The Limits Of Control est une poésie, mais le dire comme ça serait le réduire, en faire un cliché. TLOC est un film sur Isaach de Bankolé, sur sa démarche, sur son corps, sa présence hypnotique, sa stature, son immobilité surtout, son comportement, qui ne change jamais, sauf de costume, selon les lieux. Il ne parle presque pas des deux heures, ne rencontre presque personne et ne leur adresse pratiquement jamais la parole, à part pour énoncer des interdictions, et quand il le fait sa voix est d'une gravité à impressioner les curés.
TLOC est un film extrêmement lent. Il ne s'y passe rien, le sel possible de l'intrigue (comment va-t-il s'introduire chez l'Américain, le tuer), désamorcé, et on y suit seulement de Bankolé évoluer dans des espaces privés qu'il s'attache à ne pas violer de sa présence. Une des grandes forces du film consiste en ces plans toujours très courts, aux points de vue multiples, au cadrage désarçonnant parfois, coupant les corps sous la tête, se cachant derrière des obstacles, qui donnent à eux seuls un rythme visuel à une action inexistante. Ajoutez-y une bande son choisie avec un soin incroyable, et les paysages arides et éblouissants de désolation de l'Espagne, qui défilent derrière les vitres, et vous aurez un des films les plus beaux de l'année.
S'il fallait faire le lien avec un autre Jarmusch, j'aurais du mal à ne pas citer Coffee & Cigarettes. On y retrouve l'obsession pour des faits bizarres, les dialogues souvent à sens unique autour de deux cafés, toujours dans des tasses séparées, la récurrence de phrases clés, les plans sur les tasses, du dessus, des personnages enigmatiques et extravagants qui ne font que passer, 5 minutes en tout et pour tout autour du tueur, l'improvisation.

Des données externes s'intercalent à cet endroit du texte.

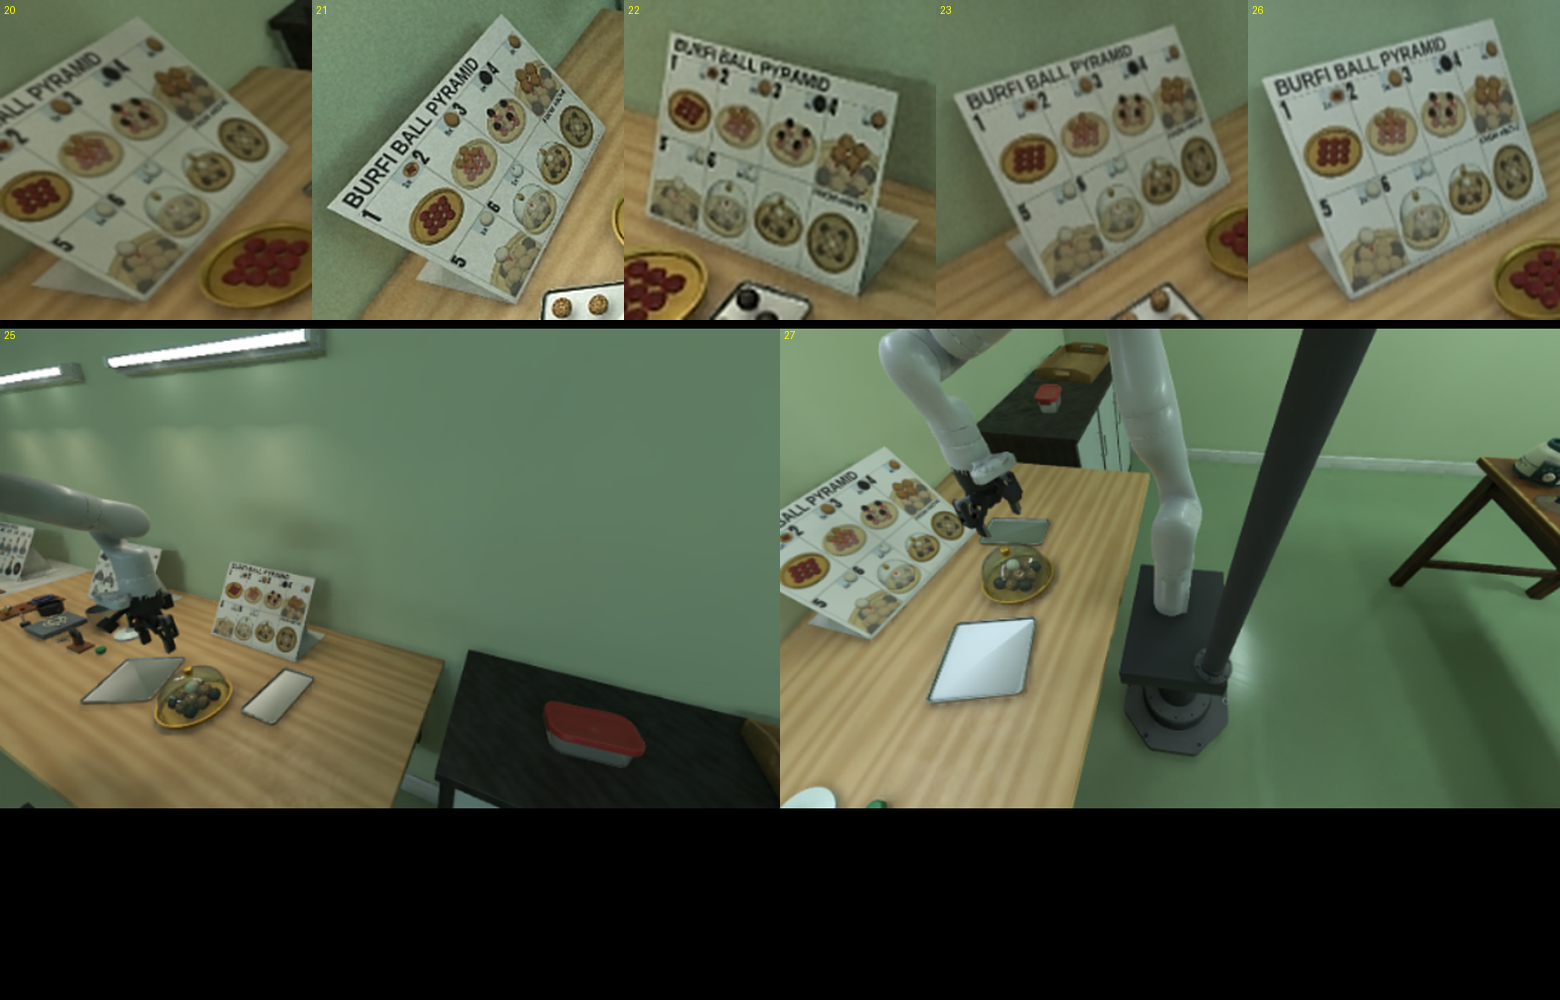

Défiant toutes les règles du genre de film "noir" où est mise en scène l'illégalité, Jarmusch offre un film sentimentalement neutre mais d'un point de vue photographique lumineux, sans sexe, et pourtant dieu sait qu'il eut été facile de, sans trahisons, sans technologie ni flingues, avec l'émotion du flamenco, une gallerie d'acteurs absurdes, mais avec sérieux, ce qui est sûrement la défintion du poète, en fin de compte, et la solitude du tueur, auquel les indices sont communiqués par un rituel presque comique, mettant fin à toute conversation superflue: Jarmusch a ici suffisamment d'originalité, de maestria et d'imagination pour faire un film qui ne parle pas de son sujet, et le faire avec grandeur.
Si vous avez deux heures à gagner, allez-y donc.